For this, Delhi has been divided in three packages (File representative image)
For this, Delhi has been divided in three packages (File representative image)

For this, Delhi has been divided in three packages: west, southwest and south; outer north, northwest, central north and north district in the second; and east, northeast and southeast. It will hire three private companies to carry out door-to-door eKYC, conduct regular meter reading, and ensure verified water bill distribution, the officials said.

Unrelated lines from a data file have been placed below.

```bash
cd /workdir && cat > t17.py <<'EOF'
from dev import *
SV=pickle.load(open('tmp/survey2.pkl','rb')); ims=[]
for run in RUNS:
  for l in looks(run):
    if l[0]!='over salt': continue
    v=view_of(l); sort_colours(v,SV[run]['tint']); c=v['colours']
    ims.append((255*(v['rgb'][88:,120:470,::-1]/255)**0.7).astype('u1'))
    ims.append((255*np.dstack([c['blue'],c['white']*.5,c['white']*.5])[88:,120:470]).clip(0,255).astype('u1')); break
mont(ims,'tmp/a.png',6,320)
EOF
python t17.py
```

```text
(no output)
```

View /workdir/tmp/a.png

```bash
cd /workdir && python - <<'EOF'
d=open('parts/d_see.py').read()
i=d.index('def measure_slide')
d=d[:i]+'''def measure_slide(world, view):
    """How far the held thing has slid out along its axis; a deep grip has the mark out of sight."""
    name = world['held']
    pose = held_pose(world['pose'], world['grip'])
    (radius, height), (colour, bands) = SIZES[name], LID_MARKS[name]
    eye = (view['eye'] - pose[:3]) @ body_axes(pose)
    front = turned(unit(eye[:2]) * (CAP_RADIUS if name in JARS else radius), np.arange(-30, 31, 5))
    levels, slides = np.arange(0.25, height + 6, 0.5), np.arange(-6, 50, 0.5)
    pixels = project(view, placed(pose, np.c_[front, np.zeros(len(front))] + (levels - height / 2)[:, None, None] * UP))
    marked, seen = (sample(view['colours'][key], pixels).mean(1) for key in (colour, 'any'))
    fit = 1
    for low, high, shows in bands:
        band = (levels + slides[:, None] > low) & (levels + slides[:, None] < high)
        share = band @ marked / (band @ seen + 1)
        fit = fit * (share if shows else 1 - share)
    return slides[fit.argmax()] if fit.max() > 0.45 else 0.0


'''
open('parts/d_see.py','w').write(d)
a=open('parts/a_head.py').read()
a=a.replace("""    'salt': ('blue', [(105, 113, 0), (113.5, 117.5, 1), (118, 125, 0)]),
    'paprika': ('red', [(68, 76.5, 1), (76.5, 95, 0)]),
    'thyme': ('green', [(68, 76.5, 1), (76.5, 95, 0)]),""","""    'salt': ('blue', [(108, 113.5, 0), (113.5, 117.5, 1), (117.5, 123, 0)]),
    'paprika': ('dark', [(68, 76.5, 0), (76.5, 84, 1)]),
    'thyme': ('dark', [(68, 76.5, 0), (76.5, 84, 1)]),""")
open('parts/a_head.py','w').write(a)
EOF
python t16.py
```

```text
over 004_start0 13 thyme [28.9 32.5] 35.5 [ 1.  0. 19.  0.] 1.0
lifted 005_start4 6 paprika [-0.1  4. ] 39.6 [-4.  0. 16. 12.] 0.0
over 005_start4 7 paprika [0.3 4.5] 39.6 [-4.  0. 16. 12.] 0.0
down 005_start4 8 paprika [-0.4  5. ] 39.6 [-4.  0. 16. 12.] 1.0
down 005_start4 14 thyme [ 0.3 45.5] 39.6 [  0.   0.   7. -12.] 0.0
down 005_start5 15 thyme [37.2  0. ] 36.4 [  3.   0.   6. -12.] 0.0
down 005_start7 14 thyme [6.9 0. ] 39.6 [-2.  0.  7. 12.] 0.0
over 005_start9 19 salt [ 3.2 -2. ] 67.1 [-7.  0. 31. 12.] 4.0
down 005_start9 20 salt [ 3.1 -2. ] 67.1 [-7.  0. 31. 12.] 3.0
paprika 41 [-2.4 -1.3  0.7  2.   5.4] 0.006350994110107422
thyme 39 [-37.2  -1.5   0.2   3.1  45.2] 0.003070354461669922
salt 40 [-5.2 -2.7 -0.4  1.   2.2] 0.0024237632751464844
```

One of the DJB officials said that bids for all three packages have been invited and the process will be wrapped up by the end of May.

A second DJB official associated with the process said that companies will first carry out the verification and e-KYC of all consumer connection details with DJB using a mobile application. “They will create a database of consumer details like connection K-number, name, last four digits of Aadhar, mobile number and the number of people in household along with address details and geo-coordinates,” the official said.

DJB will also collect information about last bill raised, meter status, the photo of the meter, and the nature of water usage. “At the end of six months, every registered consumer is expected to have a verified digital record,” official said.

DJB has also added a “proof-of-delivery” component in the project and the companies will be expected to deposit bill receipts along with a photo of the property or the door.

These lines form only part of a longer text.